Thursday, 22 December 2016

Day 22: The Subtle Serpent by Gregory Heath

1.     What gave you the idea for  Baubles story?

This story was first written many years ago, before my literary career (such as it is) had even begun. I was in ‘writing exercise’ mode at the time, trying to trick myself into creating something, using quotes as ‘taking off’ points. I never quite got the story to work, despite several revisions, but I always maintained a soft spot for it and hoped to see it in print someday. The Baubles anthology provided the perfect excuse for taking another look at it, and a relatively radical rewrite led to the piece as it now is.

2.     How would you describe your normal style of writing?

Although ‘The Subtle Serpent’ is not the kind of story I usually write, it contains a degree of understatement, a laconic quality, which best sums up my style, I think. The greatest compliment I have ever been paid as a writer is that I ‘write with a deceptive simplicity’.

3.     Have you published other material?

I have had two novels published, the first of which, ‘The Entire Animal’ (Waywiser Press, 2006), remains my proudest literary achievement, albeit it never set the world alight. My poetry and short stories have also appeared very widely in literary journals and anthologies.

4.     Do you have a writing routine?

I have had a very strict routine over a long period of time, writing for a couple of hours four nights a week and then all day on Saturday. I have to say, though, that I am currently on hiatus and haven’t written a thing for months.

5.     Do you have a favourite place for writing?

In the early days I used to write in a converted garden shed, which had a certain amount of romance to it.
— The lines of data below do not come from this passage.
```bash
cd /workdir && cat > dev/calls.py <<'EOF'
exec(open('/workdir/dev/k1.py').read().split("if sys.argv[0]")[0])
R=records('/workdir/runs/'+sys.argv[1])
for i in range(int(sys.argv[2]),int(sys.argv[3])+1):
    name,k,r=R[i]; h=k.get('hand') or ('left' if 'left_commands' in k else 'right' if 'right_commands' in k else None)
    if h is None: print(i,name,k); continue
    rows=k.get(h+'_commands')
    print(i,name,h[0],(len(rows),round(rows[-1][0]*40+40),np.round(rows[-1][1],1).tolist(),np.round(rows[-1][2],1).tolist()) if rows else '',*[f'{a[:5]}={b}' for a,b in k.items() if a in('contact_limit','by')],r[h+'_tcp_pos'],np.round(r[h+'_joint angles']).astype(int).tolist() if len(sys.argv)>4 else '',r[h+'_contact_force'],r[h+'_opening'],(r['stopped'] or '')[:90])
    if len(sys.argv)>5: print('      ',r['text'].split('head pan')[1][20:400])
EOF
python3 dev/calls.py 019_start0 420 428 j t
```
Nowadays I have a study in the house.

6.     Tell something quirky about you.

I gave up lecturing in English Literature and Psychology a couple of years ago to become a rat man (a ‘pest control technician’ if you want to be fancy about it) and it’s the best decision I ever made.

An extract from The Subtle Serpent 


Now the serpent was more subtle than any beast of the field which the LORD God had made. And he said unto the woman, Yea, hath God said, Ye shall not eat of every tree of the garden? Genesis 3:1

And she said, “Oh, we can eat what we like, really.”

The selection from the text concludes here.